L5
APS1070 Week 5 Lecture Code¶
Part 1 – Linear Algebra¶
Inverting a Matrix¶
In [1]:
import numpy as np
from numpy.linalg import inv
In [2]:
mat = np.array([[1,0,2,0],[1,1,0,0], [1,2,0,1],[1,1,0,1]])
mat
Out[2]:
array([[1, 0, 2, 0],
[1, 1, 0, 0],
[1, 2, 0, 1],
[1, 1, 0, 1]])
In [3]:
mat_inv = inv(mat)
mat_inv
Out[3]:
array([[ 0. , 1. , -1. , 1. ],
[ 0. , 0. , 1. , -1. ],
[ 0.5, -0.5, 0.5, -0.5],
[ 0. , -1. , 0. , 1. ]])
In [4]:
Out[4]:
array([[1., 0., 0., 0.],
[0., 1., 0., 0.],
[0., 0., 1., 0.],
[0., 0., 0., 1.]])
In [5]:
Out[5]:
array([[1., 0., 0., 0.],
[0., 1., 0., 0.],
[0., 0., 1., 0.],
[0., 0., 0., 1.]])
Part 2 – Analytical Geometry¶
NORM
In [6]:
from numpy import linalg as LA
a = np.array([3,4])
a
Out[6]:
array([3, 4])
In [7]:
LA.norm(a)
Out[7]:
5.0
DOT PRODUCT
In [8]:
x = np.array([1,2,3])
y = np.array([4,5,6])
print(x,y)
[1 2 3] [4 5 6]
In [9]:
product = x.T * y
product.sum()
Out[9]:
32
In [10]:
np.dot(x,y)
Out[10]:
32
Lengths and distances
In [11]:
x = np.array([1,0,1])
y = np.array([0,1,1])
print(x,y)
[1 0 1] [0 1 1]
In [12]:
np.linalg.norm(x-y)
Out[12]:
1.4142135623730951
Angles and orthogonality
In [13]:
x = np.array([1,1])
y = np.array([1,2])
print(x,y)
[1 1] [1 2]
In [14]:
np.degrees(np.arccos(np.dot(x,y)/(np.dot(x,x)*np.dot(y,y))**0.5))
Out[14]:
18.434948822922017
Part 3 – Data Augmentation¶
Many of the transformation techniques covered in lecture can be implemented on on image data to improve the performance of our machine learning algorithms.

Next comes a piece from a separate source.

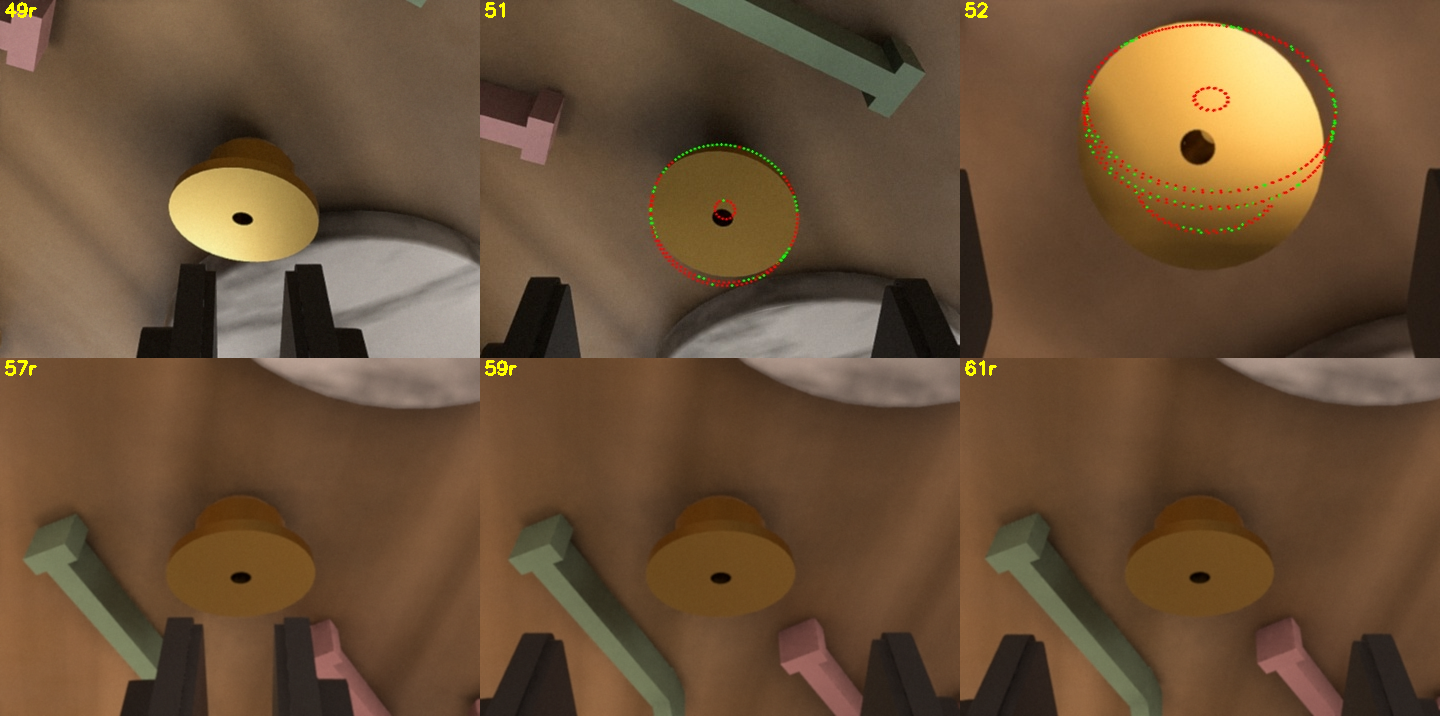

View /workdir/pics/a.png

Provided is a demonstration of some of the common transformations used for data augmentation.
Load Sample Image
In [15]:
import numpy as np
from skimage.io import imread, imsave
import matplotlib.pyplot as plt
from skimage import transform
from skimage.transform import rotate, AffineTransform, resize
from skimage.util import random_noise
from skimage.filters import gaussian
from scipy import ndimage
In [17]:
# load Image
img = imread(‘https://www.eecg.utoronto.ca/~hadizade/APS1070/hand.jpg’) / 255
# plot original Image
plt.imshow(img)
plt.show()
Rotations
In [18]:
# image rotation using skimage.transformation.rotate
image_rot = rotate(img, angle=30)
plt.title(‘Rotation’)
plt.imshow(image_rot)
plt.show()
[19]:
# image shearing using sklearn.transform.AffineTransform
tf = AffineTransform(shear=-0.5)
sheared = transform.warp(img, tf, order=1, preserve_range=True, mode=’wrap’)
plt.title(‘Sheared’)
plt.imshow(sheared)
plt.show()
Scaling
In [20]:
# Image rescaling with sklearn.transform.resize
rows = img.shape[0]
cols = img.shape[1]
scaled = resize(img[70:170,60:260,:], (rows, cols))
plt.title(‘Scaled’)
plt.imshow(scaled)
plt.show()
print(‘Original Shape: ‘,img.shape)
print(‘Rescaled Shape: ‘,scaled.shape)
Original Shape: (167, 218, 3)
Rescaled Shape: (167, 218, 3)
Flipping or Reflection
In [21]:
# flip up-down using np.flipud
up_down = np.flipud(img)
plt.imshow(up_down)
plt.show()
In [22]:
# flip left-right using np.fliplr
left_right = np.fliplr(img)
plt.imshow(left_right)
plt.show()
Add Noise
In [23]:
# Apply Random Noise to image using skimage.utils.random_noise
noised = random_noise(img, var=0.1**2)
plt.imshow(noised)
plt.show()
Increase Brightness
In [24]:
# Increasing the brighness of the Image
# Note: Here we add 100/255 since we scaled Intensity values of Image when loading (by dividing it 255)
highB = img + (100/255)
plt.imshow(highB)
plt.show()
Clipping input data to the valid range for imshow with RGB data ([0..1] for floats or [0..255] for integers).
Increase Contrast
In [25]:
# Increasing the contrast of the Image
highC = img * 1.5
plt.imshow(highC)
plt.show()
Clipping input data to the valid range for imshow with RGB data ([0..1] for floats or [0..255] for integers).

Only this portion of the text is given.